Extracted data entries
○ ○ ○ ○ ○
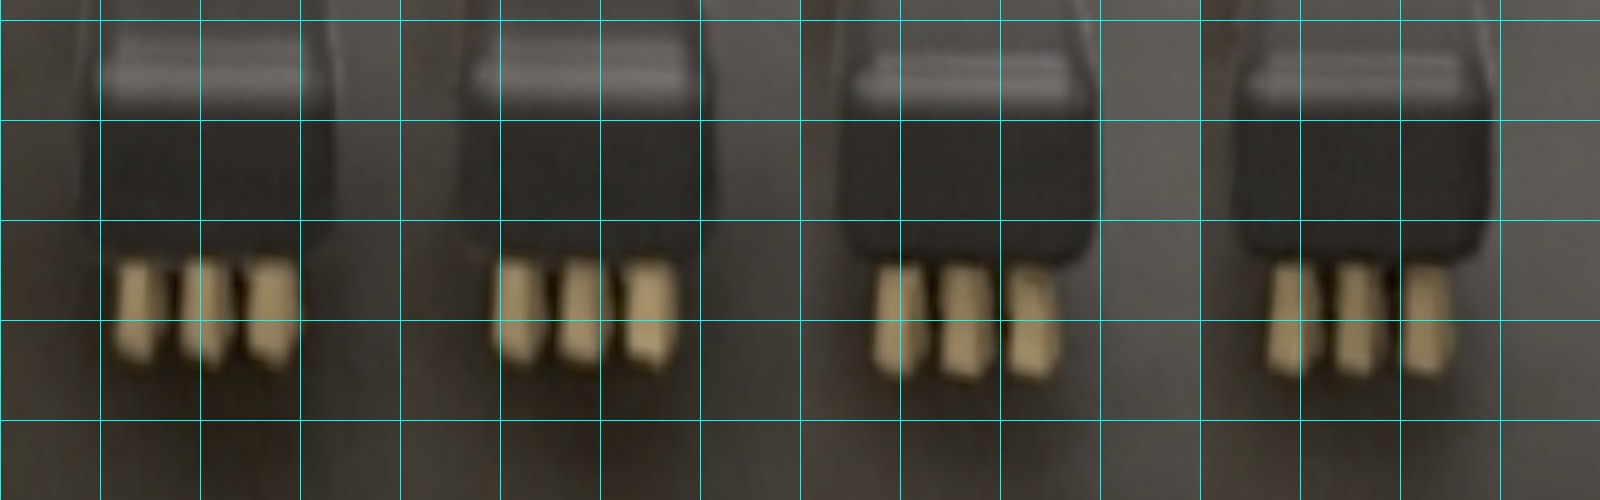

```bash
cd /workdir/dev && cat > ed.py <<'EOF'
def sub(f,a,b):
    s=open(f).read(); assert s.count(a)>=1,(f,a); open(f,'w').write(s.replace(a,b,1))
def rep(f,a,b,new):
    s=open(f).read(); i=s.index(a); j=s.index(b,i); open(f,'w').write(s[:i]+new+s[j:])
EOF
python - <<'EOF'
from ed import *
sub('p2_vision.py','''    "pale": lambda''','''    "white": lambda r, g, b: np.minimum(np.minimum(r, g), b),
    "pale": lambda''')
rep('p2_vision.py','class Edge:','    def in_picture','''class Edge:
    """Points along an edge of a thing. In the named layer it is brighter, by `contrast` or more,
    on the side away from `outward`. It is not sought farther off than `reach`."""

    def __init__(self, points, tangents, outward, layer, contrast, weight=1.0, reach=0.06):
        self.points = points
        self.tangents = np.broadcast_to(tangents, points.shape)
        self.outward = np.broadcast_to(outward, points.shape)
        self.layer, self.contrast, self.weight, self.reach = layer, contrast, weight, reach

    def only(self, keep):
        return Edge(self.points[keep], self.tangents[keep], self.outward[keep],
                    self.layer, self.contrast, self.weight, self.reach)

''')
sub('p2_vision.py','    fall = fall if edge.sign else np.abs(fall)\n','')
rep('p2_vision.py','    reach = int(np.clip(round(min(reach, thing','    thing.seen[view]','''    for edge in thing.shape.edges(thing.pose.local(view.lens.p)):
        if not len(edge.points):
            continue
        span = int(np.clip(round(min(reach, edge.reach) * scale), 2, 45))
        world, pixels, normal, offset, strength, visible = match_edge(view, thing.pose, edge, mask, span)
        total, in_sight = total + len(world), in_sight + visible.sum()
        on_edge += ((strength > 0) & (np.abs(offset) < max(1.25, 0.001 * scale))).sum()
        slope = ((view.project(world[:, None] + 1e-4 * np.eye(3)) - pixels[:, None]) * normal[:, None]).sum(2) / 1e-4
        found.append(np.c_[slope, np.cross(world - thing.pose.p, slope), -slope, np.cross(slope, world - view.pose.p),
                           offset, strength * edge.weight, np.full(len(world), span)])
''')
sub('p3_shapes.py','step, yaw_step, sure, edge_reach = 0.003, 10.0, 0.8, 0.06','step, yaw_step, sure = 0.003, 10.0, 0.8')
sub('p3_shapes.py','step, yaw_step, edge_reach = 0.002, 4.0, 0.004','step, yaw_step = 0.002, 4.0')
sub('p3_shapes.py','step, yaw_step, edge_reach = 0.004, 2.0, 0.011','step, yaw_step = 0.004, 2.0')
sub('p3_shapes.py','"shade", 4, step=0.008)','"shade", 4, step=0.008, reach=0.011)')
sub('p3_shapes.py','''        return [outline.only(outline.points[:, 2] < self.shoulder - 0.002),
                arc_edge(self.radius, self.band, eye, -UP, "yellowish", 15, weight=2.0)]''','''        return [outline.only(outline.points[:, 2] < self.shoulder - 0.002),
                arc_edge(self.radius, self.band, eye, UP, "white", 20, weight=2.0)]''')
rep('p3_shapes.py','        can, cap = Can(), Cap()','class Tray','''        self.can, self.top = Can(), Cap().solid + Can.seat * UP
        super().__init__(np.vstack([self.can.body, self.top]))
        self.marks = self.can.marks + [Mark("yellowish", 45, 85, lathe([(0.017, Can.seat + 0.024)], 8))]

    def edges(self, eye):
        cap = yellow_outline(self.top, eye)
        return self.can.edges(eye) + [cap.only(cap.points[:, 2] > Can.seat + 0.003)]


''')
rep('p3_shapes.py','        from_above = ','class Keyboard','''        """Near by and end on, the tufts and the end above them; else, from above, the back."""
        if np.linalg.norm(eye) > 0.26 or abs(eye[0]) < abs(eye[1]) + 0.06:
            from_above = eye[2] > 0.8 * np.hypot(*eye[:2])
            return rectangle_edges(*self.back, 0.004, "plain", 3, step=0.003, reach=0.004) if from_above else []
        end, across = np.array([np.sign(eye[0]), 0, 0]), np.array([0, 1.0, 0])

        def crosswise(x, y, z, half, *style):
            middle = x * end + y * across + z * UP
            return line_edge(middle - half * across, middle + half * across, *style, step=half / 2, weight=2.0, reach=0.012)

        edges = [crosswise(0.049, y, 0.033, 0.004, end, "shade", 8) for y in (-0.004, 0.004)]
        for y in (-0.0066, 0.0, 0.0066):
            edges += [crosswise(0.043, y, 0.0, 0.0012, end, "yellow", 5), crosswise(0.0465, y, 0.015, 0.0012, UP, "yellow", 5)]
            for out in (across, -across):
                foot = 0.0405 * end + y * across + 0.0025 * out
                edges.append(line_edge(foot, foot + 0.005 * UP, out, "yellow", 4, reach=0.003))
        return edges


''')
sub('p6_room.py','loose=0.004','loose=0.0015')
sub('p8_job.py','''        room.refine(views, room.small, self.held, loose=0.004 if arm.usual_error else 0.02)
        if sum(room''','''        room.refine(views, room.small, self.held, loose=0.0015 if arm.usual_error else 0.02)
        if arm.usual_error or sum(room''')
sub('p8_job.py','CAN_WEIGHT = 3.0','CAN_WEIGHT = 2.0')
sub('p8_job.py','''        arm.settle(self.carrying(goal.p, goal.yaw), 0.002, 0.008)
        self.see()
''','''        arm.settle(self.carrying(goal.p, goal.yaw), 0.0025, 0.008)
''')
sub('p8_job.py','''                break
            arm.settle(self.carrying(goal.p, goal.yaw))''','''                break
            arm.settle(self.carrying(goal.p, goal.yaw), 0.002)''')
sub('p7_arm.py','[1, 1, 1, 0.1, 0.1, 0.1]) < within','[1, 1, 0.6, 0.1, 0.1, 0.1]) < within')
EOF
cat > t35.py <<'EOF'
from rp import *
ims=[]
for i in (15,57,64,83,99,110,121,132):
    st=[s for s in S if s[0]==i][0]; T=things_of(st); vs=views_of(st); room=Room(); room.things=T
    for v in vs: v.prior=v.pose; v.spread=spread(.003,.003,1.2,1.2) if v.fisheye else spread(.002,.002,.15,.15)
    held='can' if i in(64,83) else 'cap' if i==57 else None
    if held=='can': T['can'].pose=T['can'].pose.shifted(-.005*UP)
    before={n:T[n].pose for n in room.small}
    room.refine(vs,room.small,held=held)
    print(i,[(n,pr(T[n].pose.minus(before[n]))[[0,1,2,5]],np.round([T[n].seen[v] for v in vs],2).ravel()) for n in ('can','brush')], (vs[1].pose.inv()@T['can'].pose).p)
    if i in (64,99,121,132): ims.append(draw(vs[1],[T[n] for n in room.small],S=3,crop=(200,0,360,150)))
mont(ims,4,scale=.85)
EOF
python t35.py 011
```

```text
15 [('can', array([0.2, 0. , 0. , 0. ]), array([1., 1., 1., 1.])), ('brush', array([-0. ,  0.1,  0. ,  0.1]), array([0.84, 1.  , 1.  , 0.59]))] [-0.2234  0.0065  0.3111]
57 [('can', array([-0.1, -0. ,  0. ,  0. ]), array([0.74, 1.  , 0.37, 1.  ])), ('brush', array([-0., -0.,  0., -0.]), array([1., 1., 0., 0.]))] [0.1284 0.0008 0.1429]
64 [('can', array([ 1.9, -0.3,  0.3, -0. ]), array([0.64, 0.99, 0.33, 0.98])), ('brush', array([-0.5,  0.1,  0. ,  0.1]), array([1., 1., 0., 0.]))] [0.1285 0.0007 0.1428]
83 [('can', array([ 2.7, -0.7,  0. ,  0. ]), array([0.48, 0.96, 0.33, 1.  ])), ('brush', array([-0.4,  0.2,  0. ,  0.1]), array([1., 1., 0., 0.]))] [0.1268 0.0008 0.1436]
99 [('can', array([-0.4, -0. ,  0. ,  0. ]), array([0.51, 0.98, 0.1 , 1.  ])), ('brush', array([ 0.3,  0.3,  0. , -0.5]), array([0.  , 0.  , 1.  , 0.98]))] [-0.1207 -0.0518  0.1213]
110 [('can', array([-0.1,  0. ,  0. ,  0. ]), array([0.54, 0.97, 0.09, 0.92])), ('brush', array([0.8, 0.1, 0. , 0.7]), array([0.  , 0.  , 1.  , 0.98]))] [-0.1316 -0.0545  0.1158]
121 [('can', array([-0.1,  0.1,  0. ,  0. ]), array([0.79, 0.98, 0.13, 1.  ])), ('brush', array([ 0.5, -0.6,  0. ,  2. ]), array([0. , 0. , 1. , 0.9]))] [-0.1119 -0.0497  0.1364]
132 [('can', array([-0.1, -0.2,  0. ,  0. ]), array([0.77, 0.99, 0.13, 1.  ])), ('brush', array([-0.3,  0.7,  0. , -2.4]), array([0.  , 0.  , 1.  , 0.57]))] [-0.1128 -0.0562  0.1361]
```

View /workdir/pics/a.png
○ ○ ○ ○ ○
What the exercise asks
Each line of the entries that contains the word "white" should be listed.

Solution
sub('p2_vision.py','''    "pale": lambda''','''    "white": lambda r, g, b: np.minimum(np.minimum(r, g), b),
                arc_edge(self.radius, self.band, eye, UP, "white", 20, weight=2.0)]''')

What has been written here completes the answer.